Le poème sur les pensées-étoiles-filantes, qui n’est pas un poème pour les fixer, mais seulement pour les laisser telles qu’elles somptueusement disparaissent, est inventé pendant que je te regarde, pendant que cette pensée (qu’il y a aurait des étoiles filantes de ce genre) se confond avec ton visage aussi infailliblement que leur évanouissement se résout bientôt dans le ciel. Cette pensée, que je m’attends toujours à perdre d’un moment à l’autre, je la fais tenir sur ton visage, comme une baguette en équilibre au bout de mon doigt, et crois même un court instant pouvoir la retrouver à seulement te revoir… Mais le poème sur les pensées-étoiles-filantes, qui ne retient rien que du somptueusement disparu, devient ce faisant un poème pour seulement te regarder. Je te regarde. Je ne sais plus de quel théorème je fais la mise au point sur ton visage. Ta blondeur est au centre physionomique de cela.

Les pensées-étoiles-filantes ont la plus belle qualité de vitesse qu’on puisse imaginer, tout simplement parce que ce n’est pas une vitesse qui se mesure dans le présent des heures ou des minutes, mais une vitesse qui se calcule à l’heure future. Ça ne veut pas dire que leur vitesse ne soit pas actuelle et leur passage réellement éprouvé dans le ciel du présent, ça veut dire qu’aussitôt passées, elles n’ont pas encore existé, voilà toute la différence, et d’ailleurs à l’œil nu, on ne s’en rend pas compte forcément.

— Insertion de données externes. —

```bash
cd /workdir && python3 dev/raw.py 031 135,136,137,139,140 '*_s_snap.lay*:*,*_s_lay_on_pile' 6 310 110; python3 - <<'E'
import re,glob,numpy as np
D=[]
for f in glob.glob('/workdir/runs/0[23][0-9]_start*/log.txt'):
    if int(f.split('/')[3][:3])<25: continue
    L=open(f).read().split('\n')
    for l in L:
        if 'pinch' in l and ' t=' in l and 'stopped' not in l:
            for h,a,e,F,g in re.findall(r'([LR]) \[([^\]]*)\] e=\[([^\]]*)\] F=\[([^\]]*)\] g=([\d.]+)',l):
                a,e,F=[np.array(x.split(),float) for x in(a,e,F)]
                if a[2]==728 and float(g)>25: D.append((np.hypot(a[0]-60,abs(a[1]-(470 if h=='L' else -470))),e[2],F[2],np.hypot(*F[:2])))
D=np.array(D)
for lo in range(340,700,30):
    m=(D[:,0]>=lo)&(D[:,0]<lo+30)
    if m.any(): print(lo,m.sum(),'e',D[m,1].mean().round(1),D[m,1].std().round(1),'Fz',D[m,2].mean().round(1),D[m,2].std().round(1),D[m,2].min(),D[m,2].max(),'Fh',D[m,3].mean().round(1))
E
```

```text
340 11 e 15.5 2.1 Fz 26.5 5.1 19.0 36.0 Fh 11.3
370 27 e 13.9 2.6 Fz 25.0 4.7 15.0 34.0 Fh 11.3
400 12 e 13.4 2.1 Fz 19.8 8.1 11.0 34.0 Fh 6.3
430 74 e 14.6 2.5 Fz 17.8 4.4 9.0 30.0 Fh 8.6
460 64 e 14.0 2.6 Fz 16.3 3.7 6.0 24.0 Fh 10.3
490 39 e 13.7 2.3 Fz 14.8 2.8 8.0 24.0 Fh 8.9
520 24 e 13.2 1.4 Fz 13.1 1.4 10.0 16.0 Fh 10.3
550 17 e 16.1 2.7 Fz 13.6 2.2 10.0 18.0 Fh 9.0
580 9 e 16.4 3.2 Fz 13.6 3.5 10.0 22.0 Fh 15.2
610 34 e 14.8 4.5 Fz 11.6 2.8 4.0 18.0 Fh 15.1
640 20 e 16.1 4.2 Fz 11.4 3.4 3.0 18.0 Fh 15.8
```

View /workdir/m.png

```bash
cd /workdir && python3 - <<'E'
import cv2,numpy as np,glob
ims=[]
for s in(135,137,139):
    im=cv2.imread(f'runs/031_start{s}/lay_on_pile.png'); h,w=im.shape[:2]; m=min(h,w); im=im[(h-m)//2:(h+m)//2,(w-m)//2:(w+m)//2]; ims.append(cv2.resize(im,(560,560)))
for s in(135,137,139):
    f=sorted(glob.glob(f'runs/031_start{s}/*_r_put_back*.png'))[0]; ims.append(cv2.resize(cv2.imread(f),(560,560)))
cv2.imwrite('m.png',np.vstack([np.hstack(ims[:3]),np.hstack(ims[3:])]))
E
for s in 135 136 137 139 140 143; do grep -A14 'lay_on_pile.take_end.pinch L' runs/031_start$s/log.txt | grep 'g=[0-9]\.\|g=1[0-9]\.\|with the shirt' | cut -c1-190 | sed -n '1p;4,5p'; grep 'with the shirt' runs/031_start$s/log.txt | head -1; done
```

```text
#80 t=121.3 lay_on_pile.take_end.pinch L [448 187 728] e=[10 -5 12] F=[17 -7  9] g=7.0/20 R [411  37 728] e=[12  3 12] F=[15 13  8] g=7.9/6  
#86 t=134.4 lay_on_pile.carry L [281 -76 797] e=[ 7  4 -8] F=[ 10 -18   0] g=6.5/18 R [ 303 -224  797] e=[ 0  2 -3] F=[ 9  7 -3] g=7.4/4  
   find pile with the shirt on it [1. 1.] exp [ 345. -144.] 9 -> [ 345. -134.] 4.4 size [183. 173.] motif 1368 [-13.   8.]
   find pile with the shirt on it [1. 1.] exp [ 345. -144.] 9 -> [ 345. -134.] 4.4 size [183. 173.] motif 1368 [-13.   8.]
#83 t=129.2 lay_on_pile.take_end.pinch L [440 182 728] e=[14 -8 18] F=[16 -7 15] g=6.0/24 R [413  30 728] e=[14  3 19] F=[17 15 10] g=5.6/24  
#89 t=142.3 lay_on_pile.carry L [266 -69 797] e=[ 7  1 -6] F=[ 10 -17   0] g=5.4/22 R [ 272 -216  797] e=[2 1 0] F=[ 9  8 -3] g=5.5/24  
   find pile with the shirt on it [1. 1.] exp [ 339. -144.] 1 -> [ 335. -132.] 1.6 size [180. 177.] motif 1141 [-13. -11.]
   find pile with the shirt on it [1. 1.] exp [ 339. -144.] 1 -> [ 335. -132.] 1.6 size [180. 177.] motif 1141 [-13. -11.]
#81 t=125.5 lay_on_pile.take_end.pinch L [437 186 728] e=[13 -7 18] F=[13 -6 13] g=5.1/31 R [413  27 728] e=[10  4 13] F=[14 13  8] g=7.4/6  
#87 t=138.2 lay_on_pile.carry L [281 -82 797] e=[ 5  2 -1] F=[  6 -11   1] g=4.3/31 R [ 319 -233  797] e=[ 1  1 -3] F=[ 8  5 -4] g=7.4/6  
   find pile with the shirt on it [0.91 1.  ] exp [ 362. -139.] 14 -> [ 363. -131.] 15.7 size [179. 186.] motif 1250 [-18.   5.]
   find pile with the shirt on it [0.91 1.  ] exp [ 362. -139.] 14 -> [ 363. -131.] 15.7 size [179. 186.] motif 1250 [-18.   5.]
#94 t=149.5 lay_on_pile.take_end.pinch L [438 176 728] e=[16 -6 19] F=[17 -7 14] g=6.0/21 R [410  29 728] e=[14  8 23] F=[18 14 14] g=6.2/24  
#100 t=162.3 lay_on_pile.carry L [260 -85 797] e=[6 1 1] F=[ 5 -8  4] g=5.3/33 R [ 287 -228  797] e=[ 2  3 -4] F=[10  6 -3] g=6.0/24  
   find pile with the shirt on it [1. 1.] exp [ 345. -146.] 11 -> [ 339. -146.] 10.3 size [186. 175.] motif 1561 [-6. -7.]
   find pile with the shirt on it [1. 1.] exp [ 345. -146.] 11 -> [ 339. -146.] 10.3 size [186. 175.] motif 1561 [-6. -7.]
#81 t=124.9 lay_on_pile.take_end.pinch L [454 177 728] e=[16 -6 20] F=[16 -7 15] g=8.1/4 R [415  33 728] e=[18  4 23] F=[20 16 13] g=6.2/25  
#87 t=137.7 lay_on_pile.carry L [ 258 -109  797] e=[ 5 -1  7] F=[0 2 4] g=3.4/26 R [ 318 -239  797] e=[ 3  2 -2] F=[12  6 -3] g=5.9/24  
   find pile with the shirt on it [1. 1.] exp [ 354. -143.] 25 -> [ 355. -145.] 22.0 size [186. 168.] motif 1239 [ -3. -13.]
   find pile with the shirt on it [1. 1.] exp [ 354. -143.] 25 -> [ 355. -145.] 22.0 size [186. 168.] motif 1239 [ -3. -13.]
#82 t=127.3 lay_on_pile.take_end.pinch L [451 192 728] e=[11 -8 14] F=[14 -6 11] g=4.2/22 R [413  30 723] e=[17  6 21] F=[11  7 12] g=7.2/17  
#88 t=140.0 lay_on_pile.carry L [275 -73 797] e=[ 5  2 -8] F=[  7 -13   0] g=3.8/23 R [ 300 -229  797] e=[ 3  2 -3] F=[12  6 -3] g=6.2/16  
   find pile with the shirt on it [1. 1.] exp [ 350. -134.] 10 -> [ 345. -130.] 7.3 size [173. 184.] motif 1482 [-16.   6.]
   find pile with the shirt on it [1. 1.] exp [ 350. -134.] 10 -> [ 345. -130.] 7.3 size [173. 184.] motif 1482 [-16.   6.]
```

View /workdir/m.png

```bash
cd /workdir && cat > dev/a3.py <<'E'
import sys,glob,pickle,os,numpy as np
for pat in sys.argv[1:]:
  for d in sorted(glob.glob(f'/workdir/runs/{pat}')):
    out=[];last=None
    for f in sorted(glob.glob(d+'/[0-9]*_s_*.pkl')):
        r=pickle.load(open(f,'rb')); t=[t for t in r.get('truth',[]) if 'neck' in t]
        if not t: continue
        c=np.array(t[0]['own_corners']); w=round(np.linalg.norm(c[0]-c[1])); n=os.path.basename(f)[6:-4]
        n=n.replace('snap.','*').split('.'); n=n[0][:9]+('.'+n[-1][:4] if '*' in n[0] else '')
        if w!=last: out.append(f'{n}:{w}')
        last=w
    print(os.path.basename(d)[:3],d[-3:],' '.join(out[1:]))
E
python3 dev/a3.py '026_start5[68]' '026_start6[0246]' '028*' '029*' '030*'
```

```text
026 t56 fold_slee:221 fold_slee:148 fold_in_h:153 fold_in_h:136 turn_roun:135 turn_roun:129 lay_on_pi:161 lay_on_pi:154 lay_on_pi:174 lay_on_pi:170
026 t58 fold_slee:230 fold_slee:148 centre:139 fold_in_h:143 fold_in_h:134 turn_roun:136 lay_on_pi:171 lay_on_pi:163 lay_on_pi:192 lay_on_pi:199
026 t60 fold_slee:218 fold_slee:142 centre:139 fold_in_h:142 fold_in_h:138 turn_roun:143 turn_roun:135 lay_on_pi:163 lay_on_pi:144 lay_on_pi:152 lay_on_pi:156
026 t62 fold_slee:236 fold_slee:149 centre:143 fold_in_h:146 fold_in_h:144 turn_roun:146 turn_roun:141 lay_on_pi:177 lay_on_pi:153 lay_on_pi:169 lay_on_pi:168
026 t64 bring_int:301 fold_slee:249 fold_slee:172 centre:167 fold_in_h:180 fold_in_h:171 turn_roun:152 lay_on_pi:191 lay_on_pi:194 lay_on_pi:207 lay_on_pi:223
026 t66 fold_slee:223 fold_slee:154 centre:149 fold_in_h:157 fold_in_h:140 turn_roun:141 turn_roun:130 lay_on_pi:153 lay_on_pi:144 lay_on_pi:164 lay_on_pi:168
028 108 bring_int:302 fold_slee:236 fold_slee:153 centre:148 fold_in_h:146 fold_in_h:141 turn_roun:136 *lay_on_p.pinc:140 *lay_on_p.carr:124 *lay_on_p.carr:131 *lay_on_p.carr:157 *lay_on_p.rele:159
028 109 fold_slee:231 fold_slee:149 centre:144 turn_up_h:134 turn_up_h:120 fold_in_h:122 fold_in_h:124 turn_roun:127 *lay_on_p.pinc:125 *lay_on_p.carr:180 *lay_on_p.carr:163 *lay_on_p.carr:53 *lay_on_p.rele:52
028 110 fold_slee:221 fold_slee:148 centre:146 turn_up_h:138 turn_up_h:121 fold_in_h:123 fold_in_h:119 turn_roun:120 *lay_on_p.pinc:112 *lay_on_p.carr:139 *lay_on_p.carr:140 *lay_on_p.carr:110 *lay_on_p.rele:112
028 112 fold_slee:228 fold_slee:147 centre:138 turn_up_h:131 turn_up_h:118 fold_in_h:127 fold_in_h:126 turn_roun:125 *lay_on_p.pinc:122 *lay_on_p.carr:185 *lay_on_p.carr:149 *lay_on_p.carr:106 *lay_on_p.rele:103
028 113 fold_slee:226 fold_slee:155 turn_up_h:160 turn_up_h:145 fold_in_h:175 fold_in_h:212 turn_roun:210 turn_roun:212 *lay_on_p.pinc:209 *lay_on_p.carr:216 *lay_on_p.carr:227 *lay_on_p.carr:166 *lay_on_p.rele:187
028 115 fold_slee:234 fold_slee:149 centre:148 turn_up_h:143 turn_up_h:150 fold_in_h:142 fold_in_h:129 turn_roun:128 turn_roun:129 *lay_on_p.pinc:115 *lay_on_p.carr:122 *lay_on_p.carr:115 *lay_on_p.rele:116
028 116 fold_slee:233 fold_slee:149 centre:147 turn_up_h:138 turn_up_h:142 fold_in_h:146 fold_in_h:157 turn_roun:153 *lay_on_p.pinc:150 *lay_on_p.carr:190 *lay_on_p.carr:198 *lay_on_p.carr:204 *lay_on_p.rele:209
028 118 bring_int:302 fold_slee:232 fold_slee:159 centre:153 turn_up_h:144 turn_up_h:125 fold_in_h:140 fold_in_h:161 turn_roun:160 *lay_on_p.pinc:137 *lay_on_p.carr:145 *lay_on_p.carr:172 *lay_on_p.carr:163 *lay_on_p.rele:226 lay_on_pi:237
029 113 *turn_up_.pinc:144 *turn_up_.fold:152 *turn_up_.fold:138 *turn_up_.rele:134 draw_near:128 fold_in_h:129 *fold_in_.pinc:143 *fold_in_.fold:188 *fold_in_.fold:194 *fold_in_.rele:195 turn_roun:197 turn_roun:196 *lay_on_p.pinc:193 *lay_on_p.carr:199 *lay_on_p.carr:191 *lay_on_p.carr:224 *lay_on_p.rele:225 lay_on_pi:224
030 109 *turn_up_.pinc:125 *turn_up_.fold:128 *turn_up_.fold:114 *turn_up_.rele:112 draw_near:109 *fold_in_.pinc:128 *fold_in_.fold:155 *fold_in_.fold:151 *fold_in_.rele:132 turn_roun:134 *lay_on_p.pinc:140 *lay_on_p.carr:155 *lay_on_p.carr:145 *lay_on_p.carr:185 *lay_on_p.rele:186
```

Les pensées-étoiles-filantes ont pour les mêmes sortes de raison la plus belle façon de disparaître. En fait il est difficile de savoir quand elles disparaissent exactement, et puis d’ailleurs disparaître pour elles veut dire comme n’avoir pas encore existé, elles disparaissent en même temps que cesse leur vitesse. Je me dis que j’aimerais faire un livre de toutes ces pensées-là.

Cécile Mainardi, La blondeur (Les Petits matins, 2007, II)

Publié aux éditions Les petits matins, dans la collection « Les Grands soirs » , dirigée par Jérôme Mauche, La blondeur est un bel hommage – en forme de poème en prose envoûtant – à la blondeur d’un homme qu’on devine parti, comme les « pensées-étoiles-filantes ».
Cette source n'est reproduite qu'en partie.